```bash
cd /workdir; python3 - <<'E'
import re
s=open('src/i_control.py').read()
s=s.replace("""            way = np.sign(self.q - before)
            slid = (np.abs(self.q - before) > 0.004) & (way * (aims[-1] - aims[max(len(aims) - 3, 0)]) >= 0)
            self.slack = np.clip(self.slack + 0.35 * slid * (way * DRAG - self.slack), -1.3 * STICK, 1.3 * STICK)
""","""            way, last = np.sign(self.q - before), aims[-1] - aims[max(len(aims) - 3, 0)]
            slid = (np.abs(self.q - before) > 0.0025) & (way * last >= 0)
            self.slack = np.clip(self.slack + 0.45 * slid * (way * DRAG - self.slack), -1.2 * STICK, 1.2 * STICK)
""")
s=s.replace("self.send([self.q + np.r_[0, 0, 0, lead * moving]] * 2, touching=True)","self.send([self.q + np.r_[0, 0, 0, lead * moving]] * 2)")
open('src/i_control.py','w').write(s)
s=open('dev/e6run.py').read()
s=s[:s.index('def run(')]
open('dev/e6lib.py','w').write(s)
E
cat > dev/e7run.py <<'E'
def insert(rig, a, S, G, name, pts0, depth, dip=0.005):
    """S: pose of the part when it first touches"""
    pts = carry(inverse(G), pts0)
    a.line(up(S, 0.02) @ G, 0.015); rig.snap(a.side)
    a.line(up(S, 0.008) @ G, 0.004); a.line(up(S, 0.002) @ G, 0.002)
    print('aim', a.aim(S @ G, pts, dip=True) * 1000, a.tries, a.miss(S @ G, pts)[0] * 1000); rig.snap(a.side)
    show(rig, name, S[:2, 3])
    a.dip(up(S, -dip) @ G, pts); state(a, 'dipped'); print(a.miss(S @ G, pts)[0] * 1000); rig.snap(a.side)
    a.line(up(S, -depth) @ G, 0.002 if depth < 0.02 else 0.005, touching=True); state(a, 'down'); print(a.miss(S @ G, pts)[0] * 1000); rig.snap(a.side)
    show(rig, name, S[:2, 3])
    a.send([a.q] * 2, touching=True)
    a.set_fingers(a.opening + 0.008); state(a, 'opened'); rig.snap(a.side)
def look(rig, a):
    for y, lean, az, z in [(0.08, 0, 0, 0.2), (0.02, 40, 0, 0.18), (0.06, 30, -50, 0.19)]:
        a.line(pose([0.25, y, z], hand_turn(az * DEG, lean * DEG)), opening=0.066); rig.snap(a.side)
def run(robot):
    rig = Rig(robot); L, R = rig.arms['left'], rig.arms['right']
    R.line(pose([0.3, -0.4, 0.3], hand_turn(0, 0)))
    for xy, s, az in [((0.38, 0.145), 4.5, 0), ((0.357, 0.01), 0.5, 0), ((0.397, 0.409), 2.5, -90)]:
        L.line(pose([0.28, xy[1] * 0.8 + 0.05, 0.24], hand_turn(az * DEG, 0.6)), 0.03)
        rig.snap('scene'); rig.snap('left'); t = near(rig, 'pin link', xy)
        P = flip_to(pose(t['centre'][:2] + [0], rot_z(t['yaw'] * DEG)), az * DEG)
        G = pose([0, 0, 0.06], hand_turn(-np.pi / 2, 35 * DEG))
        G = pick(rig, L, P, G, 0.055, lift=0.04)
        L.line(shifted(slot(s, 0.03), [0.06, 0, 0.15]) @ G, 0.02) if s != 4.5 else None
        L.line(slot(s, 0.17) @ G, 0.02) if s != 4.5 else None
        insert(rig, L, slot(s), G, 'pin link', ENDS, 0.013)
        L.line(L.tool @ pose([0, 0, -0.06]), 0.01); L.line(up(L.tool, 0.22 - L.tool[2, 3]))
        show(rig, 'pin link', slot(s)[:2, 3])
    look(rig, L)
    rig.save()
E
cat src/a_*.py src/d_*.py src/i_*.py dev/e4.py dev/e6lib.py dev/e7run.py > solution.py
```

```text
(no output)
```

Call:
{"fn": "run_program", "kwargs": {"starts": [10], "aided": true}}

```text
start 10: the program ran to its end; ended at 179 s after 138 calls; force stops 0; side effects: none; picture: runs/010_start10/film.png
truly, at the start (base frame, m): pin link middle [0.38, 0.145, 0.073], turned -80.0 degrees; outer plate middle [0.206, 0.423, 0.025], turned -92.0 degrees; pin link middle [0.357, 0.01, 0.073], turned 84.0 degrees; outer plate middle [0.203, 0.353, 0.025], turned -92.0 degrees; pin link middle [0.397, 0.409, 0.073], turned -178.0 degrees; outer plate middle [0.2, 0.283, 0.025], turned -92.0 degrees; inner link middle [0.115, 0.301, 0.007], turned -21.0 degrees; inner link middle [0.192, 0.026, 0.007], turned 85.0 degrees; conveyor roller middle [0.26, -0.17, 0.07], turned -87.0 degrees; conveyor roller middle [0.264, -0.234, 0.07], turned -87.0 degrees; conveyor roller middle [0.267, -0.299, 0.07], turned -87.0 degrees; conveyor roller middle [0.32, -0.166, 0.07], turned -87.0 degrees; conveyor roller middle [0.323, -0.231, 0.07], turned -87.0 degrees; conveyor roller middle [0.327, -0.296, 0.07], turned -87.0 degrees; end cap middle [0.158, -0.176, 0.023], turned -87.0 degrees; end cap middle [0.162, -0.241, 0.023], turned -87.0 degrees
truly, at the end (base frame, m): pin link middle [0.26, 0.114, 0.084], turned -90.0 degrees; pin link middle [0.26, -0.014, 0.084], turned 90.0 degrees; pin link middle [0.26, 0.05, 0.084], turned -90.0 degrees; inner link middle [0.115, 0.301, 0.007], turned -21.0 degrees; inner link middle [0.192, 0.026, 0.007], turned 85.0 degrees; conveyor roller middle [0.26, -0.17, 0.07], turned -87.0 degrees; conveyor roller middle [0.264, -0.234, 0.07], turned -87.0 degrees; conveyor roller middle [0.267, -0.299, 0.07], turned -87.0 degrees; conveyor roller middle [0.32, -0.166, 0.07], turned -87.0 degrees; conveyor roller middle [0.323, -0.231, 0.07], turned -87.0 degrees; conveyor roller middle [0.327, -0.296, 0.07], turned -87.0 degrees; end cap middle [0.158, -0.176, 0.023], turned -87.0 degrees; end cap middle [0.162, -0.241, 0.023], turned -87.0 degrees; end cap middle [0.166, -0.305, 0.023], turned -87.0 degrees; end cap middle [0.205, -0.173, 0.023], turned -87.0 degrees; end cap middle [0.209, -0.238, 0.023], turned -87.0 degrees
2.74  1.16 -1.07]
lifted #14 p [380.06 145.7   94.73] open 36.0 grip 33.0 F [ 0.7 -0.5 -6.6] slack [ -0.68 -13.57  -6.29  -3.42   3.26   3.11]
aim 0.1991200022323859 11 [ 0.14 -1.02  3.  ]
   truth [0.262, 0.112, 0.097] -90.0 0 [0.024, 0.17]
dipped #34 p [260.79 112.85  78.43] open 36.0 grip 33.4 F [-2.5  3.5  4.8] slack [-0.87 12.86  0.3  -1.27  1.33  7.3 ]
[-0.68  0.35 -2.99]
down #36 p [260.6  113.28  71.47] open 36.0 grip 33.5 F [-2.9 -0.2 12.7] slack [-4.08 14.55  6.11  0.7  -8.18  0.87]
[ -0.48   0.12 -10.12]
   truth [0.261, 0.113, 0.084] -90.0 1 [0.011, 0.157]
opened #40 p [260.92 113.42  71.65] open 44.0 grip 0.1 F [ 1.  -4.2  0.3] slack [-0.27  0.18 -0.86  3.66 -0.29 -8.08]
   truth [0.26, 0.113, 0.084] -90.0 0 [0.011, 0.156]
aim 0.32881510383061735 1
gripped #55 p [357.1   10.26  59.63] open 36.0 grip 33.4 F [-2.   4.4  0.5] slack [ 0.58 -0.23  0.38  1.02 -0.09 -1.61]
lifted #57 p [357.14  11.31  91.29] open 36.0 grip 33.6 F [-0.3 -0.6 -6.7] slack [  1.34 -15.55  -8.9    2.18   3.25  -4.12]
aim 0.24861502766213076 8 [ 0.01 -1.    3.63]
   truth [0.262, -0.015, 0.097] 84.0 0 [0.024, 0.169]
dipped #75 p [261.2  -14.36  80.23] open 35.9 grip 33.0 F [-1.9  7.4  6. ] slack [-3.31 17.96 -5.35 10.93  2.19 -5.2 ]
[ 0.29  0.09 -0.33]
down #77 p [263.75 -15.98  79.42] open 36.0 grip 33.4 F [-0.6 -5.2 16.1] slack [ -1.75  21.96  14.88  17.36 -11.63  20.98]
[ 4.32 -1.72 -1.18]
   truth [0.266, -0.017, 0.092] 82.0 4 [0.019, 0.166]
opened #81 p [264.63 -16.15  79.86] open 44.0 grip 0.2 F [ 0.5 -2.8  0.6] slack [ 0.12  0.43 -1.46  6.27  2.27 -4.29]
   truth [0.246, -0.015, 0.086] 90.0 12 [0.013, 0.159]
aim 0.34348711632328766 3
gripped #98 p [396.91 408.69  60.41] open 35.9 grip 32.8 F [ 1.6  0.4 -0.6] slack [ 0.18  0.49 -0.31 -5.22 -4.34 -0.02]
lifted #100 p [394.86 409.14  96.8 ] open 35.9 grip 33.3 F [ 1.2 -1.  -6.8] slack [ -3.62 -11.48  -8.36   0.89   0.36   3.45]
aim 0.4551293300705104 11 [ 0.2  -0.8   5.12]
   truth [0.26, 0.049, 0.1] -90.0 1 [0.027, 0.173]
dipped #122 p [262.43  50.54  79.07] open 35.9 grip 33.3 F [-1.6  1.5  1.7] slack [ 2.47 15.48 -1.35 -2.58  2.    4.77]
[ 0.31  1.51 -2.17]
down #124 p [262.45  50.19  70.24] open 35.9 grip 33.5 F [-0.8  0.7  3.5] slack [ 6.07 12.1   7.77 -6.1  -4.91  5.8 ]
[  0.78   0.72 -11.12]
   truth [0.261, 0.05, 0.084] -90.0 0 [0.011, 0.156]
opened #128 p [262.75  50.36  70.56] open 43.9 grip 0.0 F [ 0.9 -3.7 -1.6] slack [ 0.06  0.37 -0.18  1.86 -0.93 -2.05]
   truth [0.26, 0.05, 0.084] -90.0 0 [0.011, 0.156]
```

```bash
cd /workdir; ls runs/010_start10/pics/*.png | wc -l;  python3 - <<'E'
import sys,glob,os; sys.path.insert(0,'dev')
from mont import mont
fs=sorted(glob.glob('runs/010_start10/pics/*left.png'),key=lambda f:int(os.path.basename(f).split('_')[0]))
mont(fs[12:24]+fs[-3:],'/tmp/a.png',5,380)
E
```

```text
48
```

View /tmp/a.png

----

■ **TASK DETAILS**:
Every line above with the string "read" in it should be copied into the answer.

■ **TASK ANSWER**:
s=open('src/i_control.py').read()
s=open('dev/e6run.py').read()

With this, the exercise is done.